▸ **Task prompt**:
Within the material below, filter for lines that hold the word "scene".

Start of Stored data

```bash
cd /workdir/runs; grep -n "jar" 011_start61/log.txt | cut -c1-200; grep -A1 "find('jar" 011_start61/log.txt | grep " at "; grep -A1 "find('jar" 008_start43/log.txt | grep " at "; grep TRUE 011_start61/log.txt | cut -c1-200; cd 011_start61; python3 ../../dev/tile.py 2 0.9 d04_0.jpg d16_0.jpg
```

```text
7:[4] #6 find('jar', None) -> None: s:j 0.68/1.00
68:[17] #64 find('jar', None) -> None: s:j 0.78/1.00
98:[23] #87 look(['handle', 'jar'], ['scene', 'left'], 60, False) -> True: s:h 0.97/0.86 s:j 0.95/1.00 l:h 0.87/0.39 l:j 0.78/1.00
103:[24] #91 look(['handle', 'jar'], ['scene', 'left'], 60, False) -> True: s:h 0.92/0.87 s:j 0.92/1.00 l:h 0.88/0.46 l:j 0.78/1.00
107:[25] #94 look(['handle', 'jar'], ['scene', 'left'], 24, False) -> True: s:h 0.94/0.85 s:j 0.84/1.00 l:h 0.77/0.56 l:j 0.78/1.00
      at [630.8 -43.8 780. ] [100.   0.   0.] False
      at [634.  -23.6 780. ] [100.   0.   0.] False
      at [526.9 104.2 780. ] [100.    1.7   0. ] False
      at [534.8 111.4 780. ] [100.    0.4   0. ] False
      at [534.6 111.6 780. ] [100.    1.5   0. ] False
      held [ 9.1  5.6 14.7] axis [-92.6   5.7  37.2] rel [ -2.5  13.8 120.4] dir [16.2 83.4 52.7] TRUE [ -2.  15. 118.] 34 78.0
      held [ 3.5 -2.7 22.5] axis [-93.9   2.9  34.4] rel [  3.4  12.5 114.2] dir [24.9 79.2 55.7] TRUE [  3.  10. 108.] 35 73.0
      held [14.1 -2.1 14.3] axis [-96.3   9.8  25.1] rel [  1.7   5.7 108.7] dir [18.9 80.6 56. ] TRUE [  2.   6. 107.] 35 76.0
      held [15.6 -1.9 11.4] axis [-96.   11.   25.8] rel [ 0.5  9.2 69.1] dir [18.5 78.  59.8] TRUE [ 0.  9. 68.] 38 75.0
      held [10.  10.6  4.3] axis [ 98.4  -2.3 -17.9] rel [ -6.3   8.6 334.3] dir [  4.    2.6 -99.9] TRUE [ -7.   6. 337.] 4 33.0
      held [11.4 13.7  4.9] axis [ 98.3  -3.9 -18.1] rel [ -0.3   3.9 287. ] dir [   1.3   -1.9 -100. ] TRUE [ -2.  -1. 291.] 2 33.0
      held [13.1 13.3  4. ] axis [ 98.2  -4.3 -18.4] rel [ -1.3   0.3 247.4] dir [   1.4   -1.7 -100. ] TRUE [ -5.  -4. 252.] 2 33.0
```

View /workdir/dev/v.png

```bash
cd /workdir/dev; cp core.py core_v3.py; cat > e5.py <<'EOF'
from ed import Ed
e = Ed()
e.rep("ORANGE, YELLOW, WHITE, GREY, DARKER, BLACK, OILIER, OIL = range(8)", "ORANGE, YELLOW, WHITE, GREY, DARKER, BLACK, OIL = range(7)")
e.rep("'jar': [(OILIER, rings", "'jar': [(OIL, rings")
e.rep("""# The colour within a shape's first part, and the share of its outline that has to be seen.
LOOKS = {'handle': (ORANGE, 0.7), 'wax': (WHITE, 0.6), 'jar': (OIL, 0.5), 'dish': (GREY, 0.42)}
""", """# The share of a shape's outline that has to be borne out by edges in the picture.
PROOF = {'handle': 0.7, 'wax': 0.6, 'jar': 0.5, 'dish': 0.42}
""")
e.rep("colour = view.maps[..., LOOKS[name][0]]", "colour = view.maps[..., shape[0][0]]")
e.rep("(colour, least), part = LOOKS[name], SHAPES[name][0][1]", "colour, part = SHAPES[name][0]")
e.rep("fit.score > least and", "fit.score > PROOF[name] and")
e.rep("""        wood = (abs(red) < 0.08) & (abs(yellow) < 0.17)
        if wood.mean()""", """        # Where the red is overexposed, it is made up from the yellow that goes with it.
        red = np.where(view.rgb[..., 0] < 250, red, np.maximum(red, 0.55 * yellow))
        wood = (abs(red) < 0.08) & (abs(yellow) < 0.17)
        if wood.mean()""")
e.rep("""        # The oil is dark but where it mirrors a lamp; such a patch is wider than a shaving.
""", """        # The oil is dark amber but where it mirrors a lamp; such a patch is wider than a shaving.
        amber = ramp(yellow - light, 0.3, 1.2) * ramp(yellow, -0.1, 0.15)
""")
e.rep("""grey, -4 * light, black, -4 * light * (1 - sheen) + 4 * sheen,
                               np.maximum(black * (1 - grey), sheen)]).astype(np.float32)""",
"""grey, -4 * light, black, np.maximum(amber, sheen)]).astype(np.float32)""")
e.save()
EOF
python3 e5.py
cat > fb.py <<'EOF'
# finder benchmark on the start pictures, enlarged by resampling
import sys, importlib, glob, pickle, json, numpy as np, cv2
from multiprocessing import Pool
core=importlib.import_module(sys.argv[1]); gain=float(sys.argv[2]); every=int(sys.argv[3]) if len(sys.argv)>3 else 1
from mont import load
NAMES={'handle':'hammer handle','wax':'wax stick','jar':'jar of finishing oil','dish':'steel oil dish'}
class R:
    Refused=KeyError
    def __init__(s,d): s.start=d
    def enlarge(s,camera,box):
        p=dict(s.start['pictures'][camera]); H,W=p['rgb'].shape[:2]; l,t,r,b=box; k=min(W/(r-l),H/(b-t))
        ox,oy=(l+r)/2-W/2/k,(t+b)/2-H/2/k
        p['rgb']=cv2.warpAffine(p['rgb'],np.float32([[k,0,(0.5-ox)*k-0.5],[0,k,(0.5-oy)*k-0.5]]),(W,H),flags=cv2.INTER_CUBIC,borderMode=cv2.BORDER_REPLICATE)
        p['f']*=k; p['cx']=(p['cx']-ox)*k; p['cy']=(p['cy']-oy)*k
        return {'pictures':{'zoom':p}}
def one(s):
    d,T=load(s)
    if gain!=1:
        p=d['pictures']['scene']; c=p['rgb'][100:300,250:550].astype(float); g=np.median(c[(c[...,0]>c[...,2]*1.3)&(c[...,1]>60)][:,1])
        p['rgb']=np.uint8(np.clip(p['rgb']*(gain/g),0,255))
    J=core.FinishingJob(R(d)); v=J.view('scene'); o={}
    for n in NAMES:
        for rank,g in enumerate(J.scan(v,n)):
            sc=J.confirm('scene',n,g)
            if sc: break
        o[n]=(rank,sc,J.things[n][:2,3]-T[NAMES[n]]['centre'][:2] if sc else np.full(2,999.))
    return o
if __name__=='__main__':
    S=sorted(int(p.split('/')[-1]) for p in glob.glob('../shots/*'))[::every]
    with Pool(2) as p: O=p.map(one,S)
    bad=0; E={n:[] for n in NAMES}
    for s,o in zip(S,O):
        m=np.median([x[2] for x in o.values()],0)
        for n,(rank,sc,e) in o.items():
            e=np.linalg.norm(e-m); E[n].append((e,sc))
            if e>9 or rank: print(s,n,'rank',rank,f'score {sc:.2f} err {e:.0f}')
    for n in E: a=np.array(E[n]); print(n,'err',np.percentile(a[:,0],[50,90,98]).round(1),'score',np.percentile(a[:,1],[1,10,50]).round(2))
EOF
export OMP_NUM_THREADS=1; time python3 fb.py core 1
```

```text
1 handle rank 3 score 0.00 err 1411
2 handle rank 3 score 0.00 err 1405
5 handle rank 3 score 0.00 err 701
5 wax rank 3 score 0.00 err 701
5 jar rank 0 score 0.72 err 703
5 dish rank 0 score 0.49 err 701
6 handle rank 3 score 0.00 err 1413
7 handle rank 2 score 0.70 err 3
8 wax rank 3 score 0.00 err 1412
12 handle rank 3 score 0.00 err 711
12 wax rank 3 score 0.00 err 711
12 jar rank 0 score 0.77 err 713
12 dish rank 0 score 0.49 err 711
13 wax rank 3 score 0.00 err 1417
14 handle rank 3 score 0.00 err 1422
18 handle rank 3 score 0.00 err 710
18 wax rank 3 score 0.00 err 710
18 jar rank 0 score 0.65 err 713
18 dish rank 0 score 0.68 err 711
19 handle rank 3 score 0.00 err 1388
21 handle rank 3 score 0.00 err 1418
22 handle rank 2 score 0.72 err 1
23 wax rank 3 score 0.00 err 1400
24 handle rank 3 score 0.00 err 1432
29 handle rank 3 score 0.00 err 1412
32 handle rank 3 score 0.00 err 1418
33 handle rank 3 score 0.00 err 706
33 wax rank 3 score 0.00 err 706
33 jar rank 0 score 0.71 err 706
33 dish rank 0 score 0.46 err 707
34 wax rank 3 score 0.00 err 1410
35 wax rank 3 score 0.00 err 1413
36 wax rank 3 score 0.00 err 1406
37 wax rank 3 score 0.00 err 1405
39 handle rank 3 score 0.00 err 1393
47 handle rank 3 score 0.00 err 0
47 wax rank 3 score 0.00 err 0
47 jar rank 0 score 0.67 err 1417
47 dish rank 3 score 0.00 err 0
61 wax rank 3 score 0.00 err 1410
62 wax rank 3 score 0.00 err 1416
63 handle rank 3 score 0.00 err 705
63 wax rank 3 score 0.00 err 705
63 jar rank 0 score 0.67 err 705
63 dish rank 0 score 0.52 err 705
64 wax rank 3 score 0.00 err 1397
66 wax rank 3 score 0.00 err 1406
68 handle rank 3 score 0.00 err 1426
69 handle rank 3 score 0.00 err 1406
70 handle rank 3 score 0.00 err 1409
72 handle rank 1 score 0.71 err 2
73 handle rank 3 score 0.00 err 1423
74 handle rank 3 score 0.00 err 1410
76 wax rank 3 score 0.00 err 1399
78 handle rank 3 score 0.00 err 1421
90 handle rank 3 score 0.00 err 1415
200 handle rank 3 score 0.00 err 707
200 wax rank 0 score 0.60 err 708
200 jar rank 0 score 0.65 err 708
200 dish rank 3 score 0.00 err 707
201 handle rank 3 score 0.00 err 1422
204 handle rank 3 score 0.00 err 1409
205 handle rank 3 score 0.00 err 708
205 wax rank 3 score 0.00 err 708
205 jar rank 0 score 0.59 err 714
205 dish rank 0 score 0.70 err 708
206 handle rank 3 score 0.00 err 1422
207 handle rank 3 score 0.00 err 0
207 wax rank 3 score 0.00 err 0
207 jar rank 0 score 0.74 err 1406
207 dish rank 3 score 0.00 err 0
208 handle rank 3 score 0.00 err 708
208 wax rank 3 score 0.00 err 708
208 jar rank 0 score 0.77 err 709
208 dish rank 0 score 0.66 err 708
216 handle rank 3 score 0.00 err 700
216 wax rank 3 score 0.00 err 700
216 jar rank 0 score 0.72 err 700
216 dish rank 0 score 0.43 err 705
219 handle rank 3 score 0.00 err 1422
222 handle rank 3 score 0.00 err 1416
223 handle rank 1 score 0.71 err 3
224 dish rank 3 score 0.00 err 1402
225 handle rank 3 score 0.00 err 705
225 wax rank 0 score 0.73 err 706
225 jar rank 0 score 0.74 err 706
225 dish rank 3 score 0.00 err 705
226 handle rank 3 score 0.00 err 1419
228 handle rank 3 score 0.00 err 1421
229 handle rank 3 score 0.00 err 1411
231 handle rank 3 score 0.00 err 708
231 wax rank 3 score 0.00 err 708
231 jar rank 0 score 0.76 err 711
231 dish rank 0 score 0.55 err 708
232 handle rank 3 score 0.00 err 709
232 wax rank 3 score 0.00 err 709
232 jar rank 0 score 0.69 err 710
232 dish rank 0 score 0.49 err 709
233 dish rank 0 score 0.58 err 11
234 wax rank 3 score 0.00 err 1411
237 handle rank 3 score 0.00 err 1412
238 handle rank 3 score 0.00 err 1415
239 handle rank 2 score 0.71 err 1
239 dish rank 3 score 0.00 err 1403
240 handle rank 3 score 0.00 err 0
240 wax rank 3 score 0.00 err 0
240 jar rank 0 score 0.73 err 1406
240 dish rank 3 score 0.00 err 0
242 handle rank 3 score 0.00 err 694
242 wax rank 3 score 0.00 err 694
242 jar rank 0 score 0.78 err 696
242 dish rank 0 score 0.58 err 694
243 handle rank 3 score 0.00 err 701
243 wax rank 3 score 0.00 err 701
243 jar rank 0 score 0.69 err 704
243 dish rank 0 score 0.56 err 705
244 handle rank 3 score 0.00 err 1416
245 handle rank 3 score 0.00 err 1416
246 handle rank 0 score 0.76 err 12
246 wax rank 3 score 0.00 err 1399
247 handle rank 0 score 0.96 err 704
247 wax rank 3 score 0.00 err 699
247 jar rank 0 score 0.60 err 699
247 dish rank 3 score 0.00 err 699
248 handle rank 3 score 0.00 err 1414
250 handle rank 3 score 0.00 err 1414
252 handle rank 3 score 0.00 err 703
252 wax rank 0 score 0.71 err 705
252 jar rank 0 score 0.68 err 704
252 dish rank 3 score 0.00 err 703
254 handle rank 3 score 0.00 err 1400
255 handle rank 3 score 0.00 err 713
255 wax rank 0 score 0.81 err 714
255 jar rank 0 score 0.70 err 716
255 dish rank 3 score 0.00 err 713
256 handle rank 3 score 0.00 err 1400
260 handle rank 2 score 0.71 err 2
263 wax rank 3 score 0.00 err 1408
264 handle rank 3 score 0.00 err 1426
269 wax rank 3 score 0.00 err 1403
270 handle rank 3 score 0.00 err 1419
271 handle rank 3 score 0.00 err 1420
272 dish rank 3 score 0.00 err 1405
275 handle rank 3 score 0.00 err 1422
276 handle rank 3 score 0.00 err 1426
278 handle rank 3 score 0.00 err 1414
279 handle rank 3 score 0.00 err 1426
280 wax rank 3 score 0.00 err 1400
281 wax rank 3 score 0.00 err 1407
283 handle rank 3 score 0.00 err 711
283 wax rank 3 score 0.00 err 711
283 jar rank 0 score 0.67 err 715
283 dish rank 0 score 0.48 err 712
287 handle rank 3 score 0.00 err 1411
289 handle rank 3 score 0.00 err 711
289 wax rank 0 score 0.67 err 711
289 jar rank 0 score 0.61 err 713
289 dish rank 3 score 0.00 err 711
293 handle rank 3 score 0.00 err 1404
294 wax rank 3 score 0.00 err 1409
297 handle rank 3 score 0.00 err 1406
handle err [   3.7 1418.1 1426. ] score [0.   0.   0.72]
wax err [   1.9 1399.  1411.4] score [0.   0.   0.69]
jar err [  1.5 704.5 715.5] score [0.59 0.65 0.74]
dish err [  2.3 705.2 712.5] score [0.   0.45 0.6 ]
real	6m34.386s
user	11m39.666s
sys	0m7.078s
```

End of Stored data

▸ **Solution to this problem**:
98:[23] #87 look(['handle', 'jar'], ['scene', 'left'], 60, False) -> True: s:h 0.97/0.86 s:j 0.95/1.00 l:h 0.87/0.39 l:j 0.78/1.00
103:[24] #91 look(['handle', 'jar'], ['scene', 'left'], 60, False) -> True: s:h 0.92/0.87 s:j 0.92/1.00 l:h 0.88/0.46 l:j 0.78/1.00
107:[25] #94 look(['handle', 'jar'], ['scene', 'left'], 24, False) -> True: s:h 0.94/0.85 s:j 0.84/1.00 l:h 0.77/0.56 l:j 0.78/1.00
        p=d['pictures']['scene']; c=p['rgb'][100:300,250:550].astype(float); g=np.median(c[(c[...,0]>c[...,2]*1.3)&(c[...,1]>60)][:,1])
    J=core.FinishingJob(R(d)); v=J.view('scene'); o={}
            sc=J.confirm('scene',n,g)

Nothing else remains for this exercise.